Partner in Employment
Sexual harassment policies in the workplace; draft with plenty of common sense
Since it first became widespread last October, #MeToo has been widely adopted by millions of Twitter users. Its endurance shows that the hashtag is much more than a temporary social media phenomenon. Instead, it has become symbolic of a worldwide movement against sexual harassment and assault which is designed to produce permanent change in how men treat women. This is particularly important in the workplace, where #MeToo has developed a special significance because that is where many of the problems occur.
Harvey Weinstein will go down in history as the #MeToo catalyst: scores of actresses on both sides of the Atlantic have documented their personal traumatic experiences of his alleged abuse. The criminal activities of men such as Weinstein, and other prominent figures who have misused their positons of power, has thrown a spotlight on the issue. The international use of #MeToo not only highlights the global prevalence of sexual harassment, it has also enabled voices that were previously silent to be heard.
The risks of being lenient about the problem are manifestly apparent to many companies. As a result, they have become proactive in putting measures in place to prevent it arising, where possible, and to take swift action when it does. This is perhaps best demonstrated by Netflix. A new sexual harassment policy for the company’s staff, including a five second time limit when looking at another employee. To look for any longer is deemed creepy and inappropriate.
Although it is based on good intentions, the introduction of a no staring policy cannot easily work in practice because it is almost impossible, legally, to prove how long one person is staring at another. Netflix has introduced a further preventative policy: employees are not allowed to ask co-workers for their mobile phone numbers. This seems equally unworkable given that such a request is commonplace among members of a working group or team in many organisations.
The critical question with each policy is one of context and degree. For example, staring into space when someone happens to be within your line of vision cannot be regarded as harassment, although a permanent fixed stare could well be. Beyond harassment, habitual staring might be seen as intimidation or bullying.
Equally, repeated and persistent requests for a colleague’s mobile number could be construed as harassment. But a casual “what’s your number” request happens every day in almost every business as co-workers ask the question without a hint of harassment. Making a subsequent complaint to an HR manager about it indicating that someone has asked for your number is very unlikely to viewed a serious transgression by any organisation.

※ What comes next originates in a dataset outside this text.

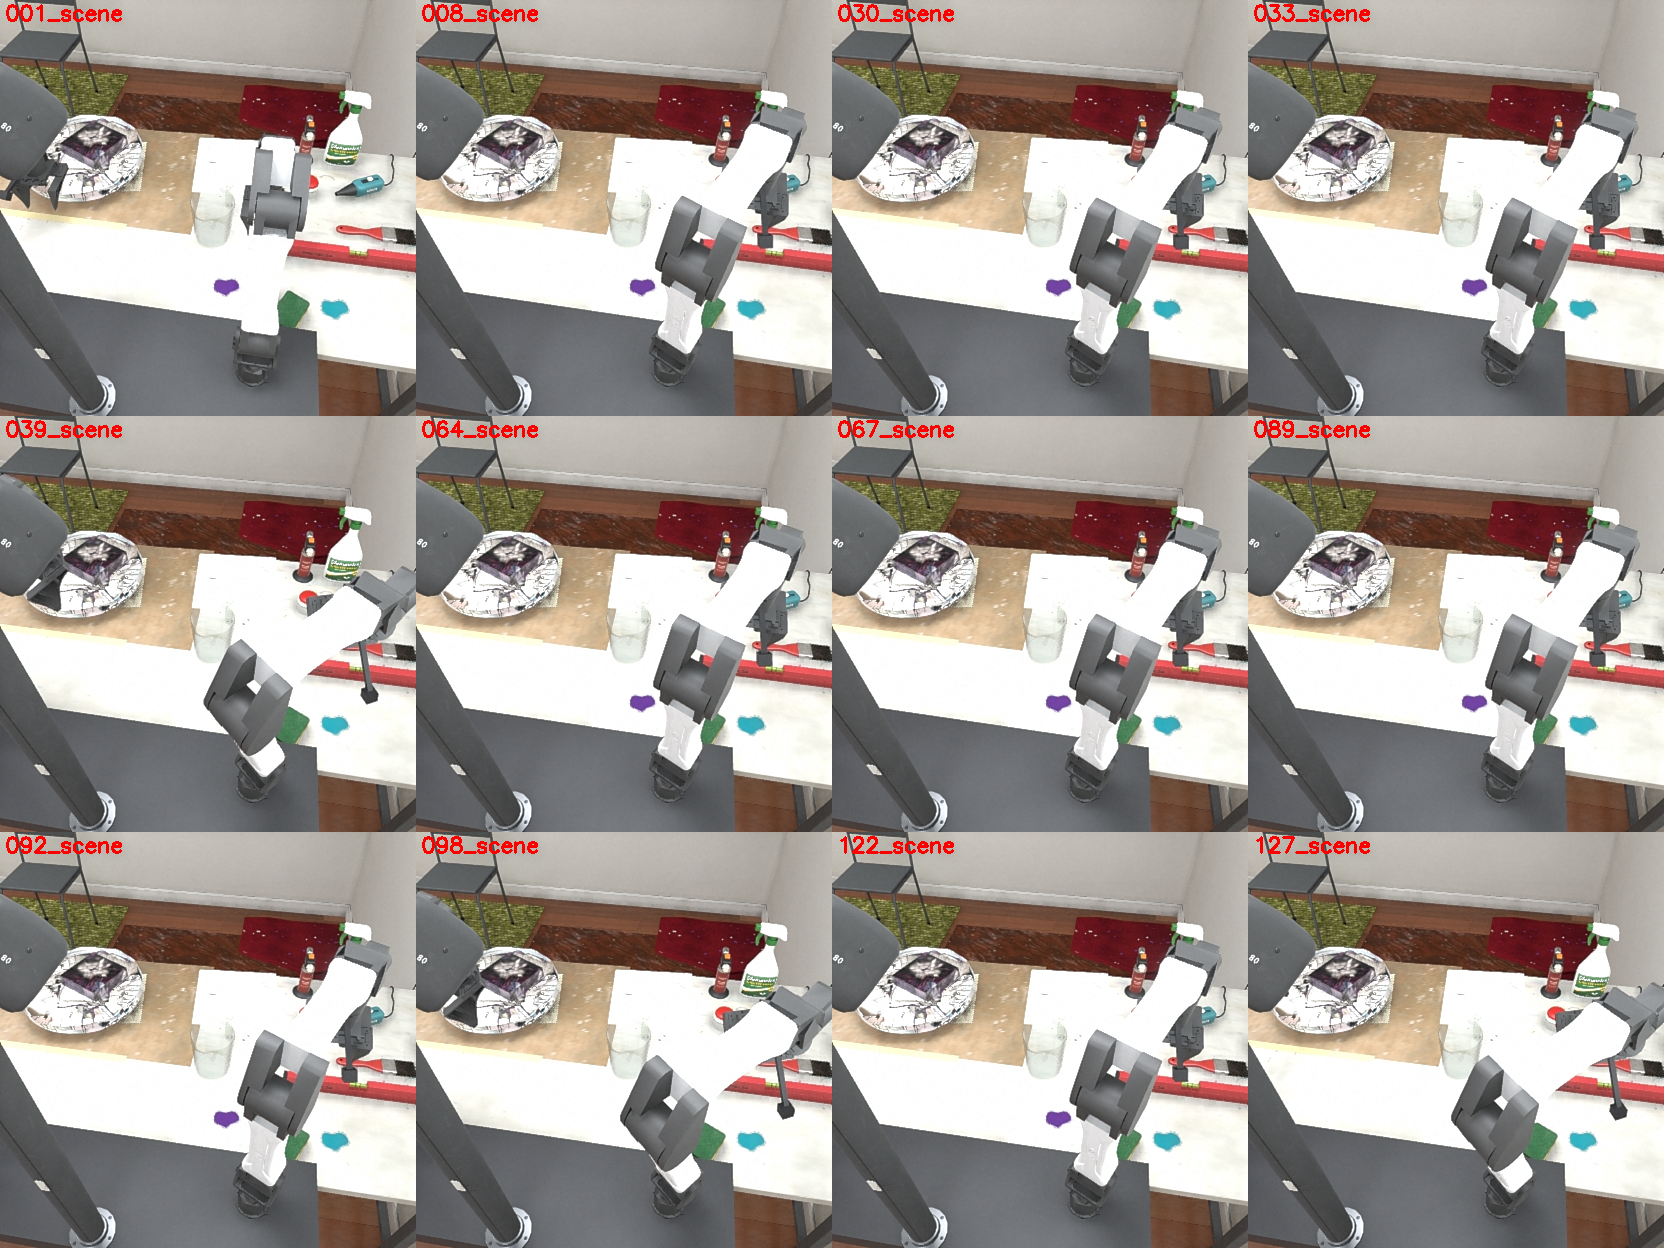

In summary, the Netflix policies are neither reasonable nor workable because the spirit of the law risks being lost in the formulaic nature of the new rules. We have been here before. Similar approaches have failed previously, such as when flexible working rules were over prescriptive and when grievances had to set out in writing at a particular time and in a particular way in order to be valid. Such formulaic prescriptions can lead to unfair loopholes and absurd complaints such as timing the length of a stare. The idea is not to micromanage staff behaviour, but to train them to understand the objective of the law and acts that may fall outside it.
The Netflix policy examples are a very long way removed from the criminal acts allegedly committed by Weinstein. How companies act to prevent such behaviour, or something which might lead to it, and how they should respond must be both proportionate and pragmatic. Overreacting to events or virtue signalling does little to serve the interests of a company’s employees. The new Netflix policies have, according to reports, significantly disrupted production on its House of Cards programme, where actors who spend many hours on set together can no longer look at each other, except briefly, or hug each other – as actors often do.
To a degree, the policies potentially undermine the serious nature of the #MeToo hashtag which has dramatically shaped the national discourse – and rightly so. At a time when it is imperative that companies adopt and maintain compliant sexual harassment policies, making sure that they are feasible and sensible is equally important.
In determining whether looking at someone or requesting their number constitutes something approaching sexual harassment or assault, the behaviour would need to be serious, sustained, or both. When applying the law and deciding what is appropriate for each business, all employees certainly need to be familiar with harassment-free employment policies.
But to allow such policies to work in practice, they also need to be reasonable and sensible in countering behaviour that is clearly inappropriate. No matter how comprehensive or well-drafted the scope and impact of sound employment policies may be, they can only go so far in endeavouring to shape the nature of how each individual chooses to behave. Ultimately, personal conduct cannot be wholly determined by rulebooks, but rather by common courtesy, mutual respect and plenty of common sense.
Published in Lawyer Monthly – 6 August 2018
Disclaimer: Nothing in the Legal Insights section and this blog is intended to provide legal or other professional advice and, if readers are interested, they should consider taking separate legal or other professional advice accordingly.